Or maybe I was making a lot more of the moment than it deserved,
attributing to this simple house cat an awareness of my plight that it
didn’t actually possess.
Maybe.
Blindly, I came to another mound of debris smaller than the first.
Unlike the previous heap, this one was damp. The flotsam squished
beneath my shoes, and a sharper stench rose from it.
I clambered forward, cautiously groping at the darkness in front of me,
and I discovered that the debris was packed against another steel-bar
grate. Whatever trash managed to wash over the top of the first grate
was caught here.
After climbing this barrier and crossing safely to the other side, I
risked using the lighter. I cupped my hand around the flame to contain
and direct the glow as much as possible.
The cat’s eyes blazed bright: gold now, flecked with green. We stared
at each other for a long moment, and then my guide-if that’s what it
was-whipped around and sprinted out of sight, down into the drain.

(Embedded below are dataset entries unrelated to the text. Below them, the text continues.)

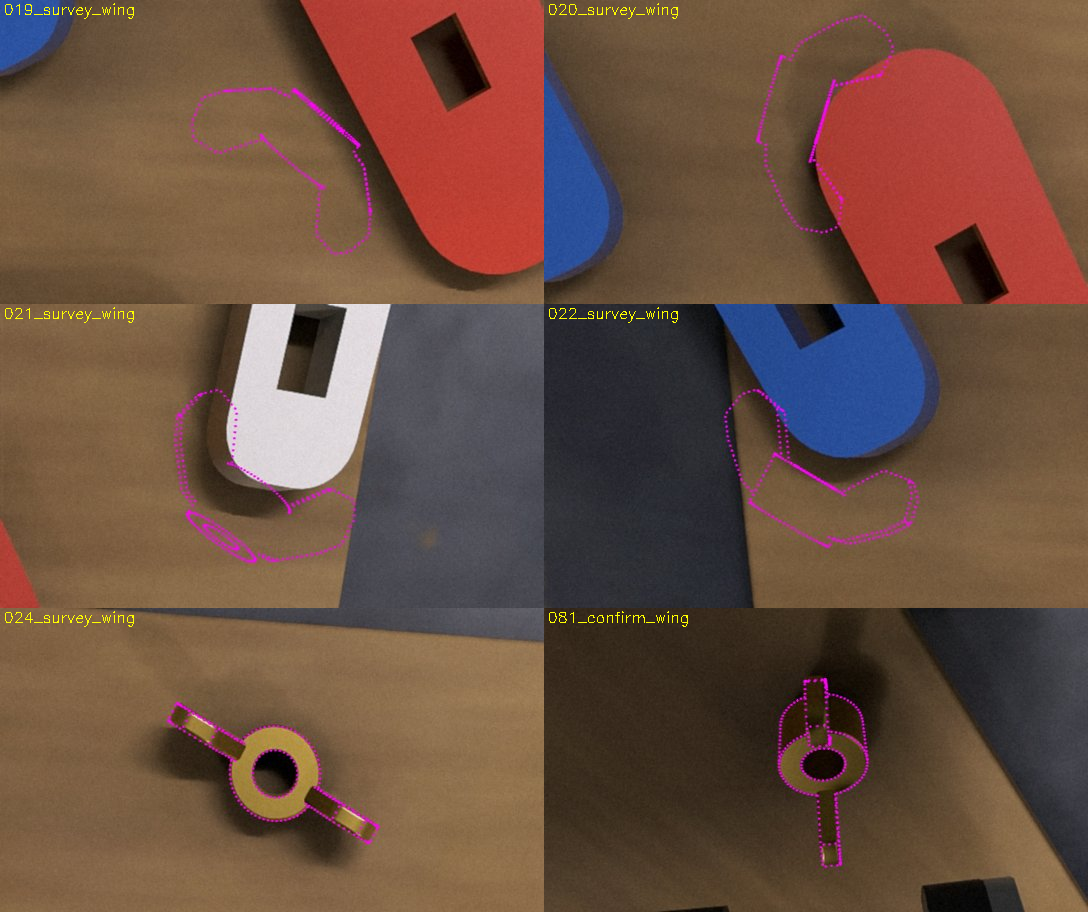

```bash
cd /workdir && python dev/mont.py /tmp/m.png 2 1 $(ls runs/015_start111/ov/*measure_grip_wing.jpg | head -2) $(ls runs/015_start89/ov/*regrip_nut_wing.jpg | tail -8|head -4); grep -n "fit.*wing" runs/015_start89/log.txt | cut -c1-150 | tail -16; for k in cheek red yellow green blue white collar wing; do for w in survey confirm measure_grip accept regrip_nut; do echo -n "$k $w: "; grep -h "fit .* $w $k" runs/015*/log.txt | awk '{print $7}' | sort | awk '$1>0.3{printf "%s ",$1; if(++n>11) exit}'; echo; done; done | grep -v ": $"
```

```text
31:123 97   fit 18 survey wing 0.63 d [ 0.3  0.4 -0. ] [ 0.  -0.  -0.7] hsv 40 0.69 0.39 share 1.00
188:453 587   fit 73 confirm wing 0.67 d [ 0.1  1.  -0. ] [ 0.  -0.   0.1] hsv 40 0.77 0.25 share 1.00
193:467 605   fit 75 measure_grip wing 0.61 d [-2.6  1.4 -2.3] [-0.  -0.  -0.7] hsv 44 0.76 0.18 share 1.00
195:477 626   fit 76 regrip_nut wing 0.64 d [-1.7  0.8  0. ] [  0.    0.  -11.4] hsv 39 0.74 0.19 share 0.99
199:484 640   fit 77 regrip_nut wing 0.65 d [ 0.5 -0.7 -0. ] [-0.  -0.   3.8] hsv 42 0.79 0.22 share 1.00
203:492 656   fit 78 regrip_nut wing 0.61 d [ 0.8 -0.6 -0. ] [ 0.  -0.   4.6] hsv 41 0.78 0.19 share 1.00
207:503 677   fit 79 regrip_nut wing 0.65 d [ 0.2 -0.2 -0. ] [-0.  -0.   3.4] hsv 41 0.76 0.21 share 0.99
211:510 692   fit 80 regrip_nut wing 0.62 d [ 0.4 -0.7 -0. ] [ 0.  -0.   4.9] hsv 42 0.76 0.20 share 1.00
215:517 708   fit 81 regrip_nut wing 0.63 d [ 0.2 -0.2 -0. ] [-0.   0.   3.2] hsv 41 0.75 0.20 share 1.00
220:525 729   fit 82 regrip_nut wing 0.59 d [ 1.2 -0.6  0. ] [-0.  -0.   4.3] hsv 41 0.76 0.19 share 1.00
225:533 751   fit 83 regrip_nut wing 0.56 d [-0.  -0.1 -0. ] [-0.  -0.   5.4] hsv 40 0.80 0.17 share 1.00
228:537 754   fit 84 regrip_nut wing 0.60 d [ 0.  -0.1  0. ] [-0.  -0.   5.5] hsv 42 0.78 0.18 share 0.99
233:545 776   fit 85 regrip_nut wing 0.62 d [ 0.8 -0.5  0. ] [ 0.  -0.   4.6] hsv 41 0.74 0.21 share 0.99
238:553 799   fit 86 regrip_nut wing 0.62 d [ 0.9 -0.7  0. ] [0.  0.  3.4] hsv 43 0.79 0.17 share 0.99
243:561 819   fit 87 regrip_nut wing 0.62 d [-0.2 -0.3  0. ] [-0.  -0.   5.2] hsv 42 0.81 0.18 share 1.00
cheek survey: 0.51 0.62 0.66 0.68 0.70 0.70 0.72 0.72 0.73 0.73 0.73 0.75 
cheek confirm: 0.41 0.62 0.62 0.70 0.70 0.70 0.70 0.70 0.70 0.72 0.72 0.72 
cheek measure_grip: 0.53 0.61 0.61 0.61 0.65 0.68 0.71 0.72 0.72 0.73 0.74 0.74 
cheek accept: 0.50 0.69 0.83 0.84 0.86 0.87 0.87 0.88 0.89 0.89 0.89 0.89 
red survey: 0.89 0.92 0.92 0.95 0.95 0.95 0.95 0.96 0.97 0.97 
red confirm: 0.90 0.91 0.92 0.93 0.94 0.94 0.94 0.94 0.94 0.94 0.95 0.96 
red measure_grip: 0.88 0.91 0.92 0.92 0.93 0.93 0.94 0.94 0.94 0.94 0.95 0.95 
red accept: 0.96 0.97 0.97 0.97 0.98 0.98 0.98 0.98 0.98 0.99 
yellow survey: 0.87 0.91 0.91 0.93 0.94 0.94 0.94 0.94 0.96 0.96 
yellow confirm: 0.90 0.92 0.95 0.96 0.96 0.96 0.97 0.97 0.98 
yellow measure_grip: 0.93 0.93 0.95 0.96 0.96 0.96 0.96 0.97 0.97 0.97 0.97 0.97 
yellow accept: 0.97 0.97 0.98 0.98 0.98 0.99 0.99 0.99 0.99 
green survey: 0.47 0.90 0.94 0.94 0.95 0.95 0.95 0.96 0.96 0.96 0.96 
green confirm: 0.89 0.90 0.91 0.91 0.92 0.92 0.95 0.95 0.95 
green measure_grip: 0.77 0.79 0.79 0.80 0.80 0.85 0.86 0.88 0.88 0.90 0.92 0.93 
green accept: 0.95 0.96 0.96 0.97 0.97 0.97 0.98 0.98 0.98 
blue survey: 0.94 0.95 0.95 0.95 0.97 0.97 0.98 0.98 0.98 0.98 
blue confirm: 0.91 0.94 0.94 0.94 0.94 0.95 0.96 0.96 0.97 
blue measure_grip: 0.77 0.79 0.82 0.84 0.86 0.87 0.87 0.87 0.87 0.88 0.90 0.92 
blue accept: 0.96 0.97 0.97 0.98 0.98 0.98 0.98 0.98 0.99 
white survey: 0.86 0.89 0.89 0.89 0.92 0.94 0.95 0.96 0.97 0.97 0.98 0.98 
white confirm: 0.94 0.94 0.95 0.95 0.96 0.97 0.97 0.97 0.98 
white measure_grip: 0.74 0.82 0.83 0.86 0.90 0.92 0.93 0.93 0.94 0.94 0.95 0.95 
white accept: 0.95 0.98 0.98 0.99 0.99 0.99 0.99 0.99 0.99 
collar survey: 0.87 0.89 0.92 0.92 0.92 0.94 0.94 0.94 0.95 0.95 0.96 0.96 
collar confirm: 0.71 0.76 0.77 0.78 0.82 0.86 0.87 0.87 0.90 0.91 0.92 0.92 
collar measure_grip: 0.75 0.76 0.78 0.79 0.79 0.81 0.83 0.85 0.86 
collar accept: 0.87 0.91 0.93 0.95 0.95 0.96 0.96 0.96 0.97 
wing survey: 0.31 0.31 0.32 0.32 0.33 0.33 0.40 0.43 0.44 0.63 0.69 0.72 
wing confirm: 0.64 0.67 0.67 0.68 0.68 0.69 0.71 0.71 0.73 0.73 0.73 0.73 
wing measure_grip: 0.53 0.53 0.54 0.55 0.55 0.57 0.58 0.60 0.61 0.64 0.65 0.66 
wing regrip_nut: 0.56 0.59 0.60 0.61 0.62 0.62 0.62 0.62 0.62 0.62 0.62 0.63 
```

Using the lighter to find my way, keeping the flame low to conserve
butane, I descended through the heart of the coastal hills, passing
smaller tributary culverts that opened into this main line. I arrived
at a spillway of wide concrete steps on which were puddles of stagnant
water and a thin carpet of hardy gray-black fungus that probably
thrived only during the four-month rainy season. The scummy steps were
treacherous, but for the safety of maintenance crews, a steel handrail
was bolted to one wall, hung now with a drab tinsel of dead grass
deposited by the most recent flood.
As I descended, I listened for the sounds of pursuit, voices in the
tunnel behind me, but all I heard were my own stealthy noises.
Either the searchers had decided that I hadn’t escaped by way of the
culvert-or they had hesitated so long before following me into the
drain that I had otten well ahead of them.
At the bottom of the spillway, on the last two broad steps, I almost
plunged into what I thought at first were the pale, rounded caps of
large mushrooms, clusters of vile-looking fungi growing here in the
lightless damp, no doubt poisonous in the extreme.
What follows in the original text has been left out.